Bunun vatandaşın kendi isteğiyle olmayacağını, hekimin yönlendirmesi gerektiğini dile getiren Canatan, "İlgili hekimin, 'Böyle bir altta genetik hastalık düşünüyoruz' demesi gerekir. Çünkü tepeden tırnağa tüm organlarımızın temelinde genetik altyapı var. Görme, işitme, koku alma, yutkunma sorunundan akciğer, kemik, kas hastalıkları hepsini içeren hastalıklarda temelde genetik rahatsızlık var." dedi.
"Gelecek yılların en önemli umudu"
Canatan, genetik tanı belirlemede tüm işlemlerin yapıldığını ancak genetik tedavide mesafe kaydetmek istediklerini belirtti.
İngiltere ve Amerika'da talasemide genetik tedavinin uygulanmaya başlandığını ve iyi sonuçlar alındığını dile getiren Canatan, uygulama hakkında şu bilgileri aktardı:
"İnsandaki bir harf değişikliği talasemiye yol açıyor. Harfler G.A.G diye giderken, G.U.G diye bir harf değişikliği oluşuyor, işte bir harf değişikliği hastalığa yol açıyor. İşte o harf değişikliği yeni virüsler üzerinde değiştirilerek tekrar kişiye veriliyor. Kendi geniyle kendisi tedavi edilerek normal yaşamına dönebiliyor. Gen tedavisine önümüzdeki yılların en önemli umudu ve geleceği olarak bakıyoruz.
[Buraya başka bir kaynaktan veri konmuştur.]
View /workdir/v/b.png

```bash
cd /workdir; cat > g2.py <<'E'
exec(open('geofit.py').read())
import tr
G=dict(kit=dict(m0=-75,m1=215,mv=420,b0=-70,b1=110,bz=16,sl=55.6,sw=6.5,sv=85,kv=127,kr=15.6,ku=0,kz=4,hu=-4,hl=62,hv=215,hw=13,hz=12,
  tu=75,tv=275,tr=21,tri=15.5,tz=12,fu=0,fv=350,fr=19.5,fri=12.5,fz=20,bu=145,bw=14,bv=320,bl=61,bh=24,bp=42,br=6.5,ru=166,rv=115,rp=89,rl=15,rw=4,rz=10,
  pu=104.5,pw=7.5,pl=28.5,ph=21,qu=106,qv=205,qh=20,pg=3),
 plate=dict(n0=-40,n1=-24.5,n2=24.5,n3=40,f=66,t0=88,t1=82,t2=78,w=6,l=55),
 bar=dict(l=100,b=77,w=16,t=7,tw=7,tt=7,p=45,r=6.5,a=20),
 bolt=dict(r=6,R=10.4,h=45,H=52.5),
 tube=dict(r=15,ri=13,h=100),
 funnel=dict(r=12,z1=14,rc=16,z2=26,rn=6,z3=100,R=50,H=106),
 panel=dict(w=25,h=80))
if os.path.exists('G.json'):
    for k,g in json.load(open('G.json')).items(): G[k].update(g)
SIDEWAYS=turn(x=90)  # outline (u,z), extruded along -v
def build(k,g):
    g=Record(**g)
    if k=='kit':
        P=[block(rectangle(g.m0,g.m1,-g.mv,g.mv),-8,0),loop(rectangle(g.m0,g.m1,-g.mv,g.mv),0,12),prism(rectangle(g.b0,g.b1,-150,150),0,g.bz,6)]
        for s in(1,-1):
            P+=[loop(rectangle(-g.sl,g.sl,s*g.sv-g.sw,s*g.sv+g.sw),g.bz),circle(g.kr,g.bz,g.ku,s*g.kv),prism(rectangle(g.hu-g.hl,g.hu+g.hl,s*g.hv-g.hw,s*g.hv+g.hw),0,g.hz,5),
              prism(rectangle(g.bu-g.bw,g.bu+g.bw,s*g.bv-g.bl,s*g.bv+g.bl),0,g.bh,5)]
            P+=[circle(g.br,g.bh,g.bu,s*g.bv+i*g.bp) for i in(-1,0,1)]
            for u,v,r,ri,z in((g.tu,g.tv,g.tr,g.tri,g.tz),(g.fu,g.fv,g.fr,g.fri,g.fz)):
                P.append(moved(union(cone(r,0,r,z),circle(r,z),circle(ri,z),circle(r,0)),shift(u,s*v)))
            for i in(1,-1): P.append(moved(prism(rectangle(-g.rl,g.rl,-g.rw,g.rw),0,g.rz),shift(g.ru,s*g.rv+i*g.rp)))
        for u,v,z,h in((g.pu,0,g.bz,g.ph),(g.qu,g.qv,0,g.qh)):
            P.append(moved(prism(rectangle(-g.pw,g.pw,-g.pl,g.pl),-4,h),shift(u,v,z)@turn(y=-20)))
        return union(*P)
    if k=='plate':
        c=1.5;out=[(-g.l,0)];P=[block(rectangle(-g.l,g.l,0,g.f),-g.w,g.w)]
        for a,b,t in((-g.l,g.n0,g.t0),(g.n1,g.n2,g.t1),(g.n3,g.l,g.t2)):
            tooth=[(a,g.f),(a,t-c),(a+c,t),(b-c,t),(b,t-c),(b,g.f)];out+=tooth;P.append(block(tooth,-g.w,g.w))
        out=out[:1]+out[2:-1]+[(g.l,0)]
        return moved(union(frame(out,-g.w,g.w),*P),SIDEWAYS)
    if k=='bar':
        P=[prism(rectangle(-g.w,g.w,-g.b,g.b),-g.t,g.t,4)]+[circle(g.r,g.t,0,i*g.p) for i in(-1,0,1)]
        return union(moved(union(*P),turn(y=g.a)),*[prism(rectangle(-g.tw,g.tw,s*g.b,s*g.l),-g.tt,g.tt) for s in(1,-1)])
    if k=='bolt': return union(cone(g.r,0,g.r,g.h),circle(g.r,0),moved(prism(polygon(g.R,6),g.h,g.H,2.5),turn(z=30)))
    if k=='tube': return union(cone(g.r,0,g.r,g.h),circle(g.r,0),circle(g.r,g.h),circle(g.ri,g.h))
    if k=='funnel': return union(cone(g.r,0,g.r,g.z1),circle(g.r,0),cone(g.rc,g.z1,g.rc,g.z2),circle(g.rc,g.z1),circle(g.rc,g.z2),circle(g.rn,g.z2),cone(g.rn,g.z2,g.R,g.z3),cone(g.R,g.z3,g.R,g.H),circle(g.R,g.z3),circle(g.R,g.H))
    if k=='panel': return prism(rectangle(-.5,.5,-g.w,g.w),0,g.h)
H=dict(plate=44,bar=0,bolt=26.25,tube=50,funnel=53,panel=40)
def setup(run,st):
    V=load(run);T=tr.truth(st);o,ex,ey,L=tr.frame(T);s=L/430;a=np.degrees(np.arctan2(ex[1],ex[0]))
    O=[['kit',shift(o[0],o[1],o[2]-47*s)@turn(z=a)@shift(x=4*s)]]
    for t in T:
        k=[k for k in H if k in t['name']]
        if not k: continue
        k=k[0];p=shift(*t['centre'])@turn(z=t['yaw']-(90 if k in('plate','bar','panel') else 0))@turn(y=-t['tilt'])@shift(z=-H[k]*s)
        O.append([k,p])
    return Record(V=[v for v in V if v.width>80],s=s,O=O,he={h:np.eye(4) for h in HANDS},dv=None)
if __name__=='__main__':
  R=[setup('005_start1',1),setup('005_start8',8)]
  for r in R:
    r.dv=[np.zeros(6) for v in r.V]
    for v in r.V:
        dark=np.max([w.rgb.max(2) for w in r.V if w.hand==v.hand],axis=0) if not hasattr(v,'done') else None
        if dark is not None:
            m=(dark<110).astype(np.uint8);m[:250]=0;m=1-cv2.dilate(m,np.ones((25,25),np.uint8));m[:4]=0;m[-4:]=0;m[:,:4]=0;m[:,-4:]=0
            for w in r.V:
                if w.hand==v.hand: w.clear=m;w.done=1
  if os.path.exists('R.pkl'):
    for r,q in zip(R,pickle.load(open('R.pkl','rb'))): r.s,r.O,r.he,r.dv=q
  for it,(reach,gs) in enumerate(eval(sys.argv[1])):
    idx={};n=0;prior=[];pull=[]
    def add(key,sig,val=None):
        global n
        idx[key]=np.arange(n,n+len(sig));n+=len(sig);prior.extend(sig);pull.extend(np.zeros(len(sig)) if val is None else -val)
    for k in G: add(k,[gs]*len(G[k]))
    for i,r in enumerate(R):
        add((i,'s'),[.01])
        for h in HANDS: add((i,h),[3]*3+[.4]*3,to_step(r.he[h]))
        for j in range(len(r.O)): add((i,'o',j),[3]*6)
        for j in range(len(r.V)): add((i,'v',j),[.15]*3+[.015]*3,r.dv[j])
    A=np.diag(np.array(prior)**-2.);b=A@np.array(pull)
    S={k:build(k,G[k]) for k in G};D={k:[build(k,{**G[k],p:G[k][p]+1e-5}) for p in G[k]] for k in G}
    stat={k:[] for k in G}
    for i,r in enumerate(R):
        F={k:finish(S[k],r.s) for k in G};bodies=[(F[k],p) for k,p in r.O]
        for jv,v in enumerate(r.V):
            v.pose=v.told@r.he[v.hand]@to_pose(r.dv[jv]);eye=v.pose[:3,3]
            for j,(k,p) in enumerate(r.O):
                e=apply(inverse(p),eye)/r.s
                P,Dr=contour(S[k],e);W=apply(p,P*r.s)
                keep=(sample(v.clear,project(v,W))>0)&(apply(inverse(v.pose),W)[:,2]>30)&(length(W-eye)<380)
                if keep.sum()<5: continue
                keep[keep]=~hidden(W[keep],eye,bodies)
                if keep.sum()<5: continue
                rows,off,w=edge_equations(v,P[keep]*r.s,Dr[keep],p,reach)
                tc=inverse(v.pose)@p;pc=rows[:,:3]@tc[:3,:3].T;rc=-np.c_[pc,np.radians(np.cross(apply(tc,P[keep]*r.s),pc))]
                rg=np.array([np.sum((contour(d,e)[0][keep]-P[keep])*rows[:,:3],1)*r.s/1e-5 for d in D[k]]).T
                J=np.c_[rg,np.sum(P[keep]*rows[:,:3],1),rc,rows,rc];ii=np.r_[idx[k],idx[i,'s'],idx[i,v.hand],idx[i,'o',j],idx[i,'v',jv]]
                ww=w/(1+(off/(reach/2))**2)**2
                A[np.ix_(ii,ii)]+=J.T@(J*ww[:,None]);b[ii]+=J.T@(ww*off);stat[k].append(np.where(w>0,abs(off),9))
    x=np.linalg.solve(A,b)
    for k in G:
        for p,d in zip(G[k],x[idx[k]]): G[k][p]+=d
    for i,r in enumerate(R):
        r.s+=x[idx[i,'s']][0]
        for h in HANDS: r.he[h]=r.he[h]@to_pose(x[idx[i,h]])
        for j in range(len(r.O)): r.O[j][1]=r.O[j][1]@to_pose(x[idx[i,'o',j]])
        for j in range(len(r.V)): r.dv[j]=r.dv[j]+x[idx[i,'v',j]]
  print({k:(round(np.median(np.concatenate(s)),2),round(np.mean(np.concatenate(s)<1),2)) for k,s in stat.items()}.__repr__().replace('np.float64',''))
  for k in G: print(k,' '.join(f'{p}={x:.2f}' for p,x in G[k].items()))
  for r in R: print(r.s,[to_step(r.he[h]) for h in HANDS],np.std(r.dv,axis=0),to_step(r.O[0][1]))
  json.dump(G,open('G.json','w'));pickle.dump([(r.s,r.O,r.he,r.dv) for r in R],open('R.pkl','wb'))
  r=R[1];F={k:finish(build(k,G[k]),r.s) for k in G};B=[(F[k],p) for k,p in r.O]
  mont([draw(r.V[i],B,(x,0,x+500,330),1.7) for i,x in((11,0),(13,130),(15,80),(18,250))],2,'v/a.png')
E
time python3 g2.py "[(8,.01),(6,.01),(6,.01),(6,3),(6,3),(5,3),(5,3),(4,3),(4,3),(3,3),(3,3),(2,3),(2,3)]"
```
Akdeniz anemisi gibi tek gen hastalıklarında uygulanmaya başlandı. Kişinin kendi virüsü kendi geni alınıyor, bir virüs üzerinden çoğaltılarak tekrar virüs kişiye veriliyor. Makasla kesme tekniği diyoruz, bozuk bir harf var, o harf düzeltiliyor, virüs üzerinden tekrar kişiye veriliyor. Sonra virüs vücuttan atıldıktan sonra kişinin kendi geni düzeltilmiş oluyor. İleriki yıllarda tüm hastalıklarda uygulanacak."
Türkiye'de genetik tanı yapıldığını ancak genetik tedavinin henüz uygulanmadığını söyleyen Prof. Dr. Canatan, altyapılarının hazırlandığını bildirdi.
Önce talasemiden başlanacağını ve aşama aşama diğer hastalıklarda gen tedavisinin uygulanacağını vurgulayan Canatan, "Genetik tedavi son yılların umut ışığı. Genetik taramayı yapıyoruz, gen tedavisine de başlamak istiyoruz. Teknolojide öyle hızlı yol alınıyor ki 5 yıl içinde birçok hastalığı gen tedavisiyle tedavi edebiliriz." diye konuştu.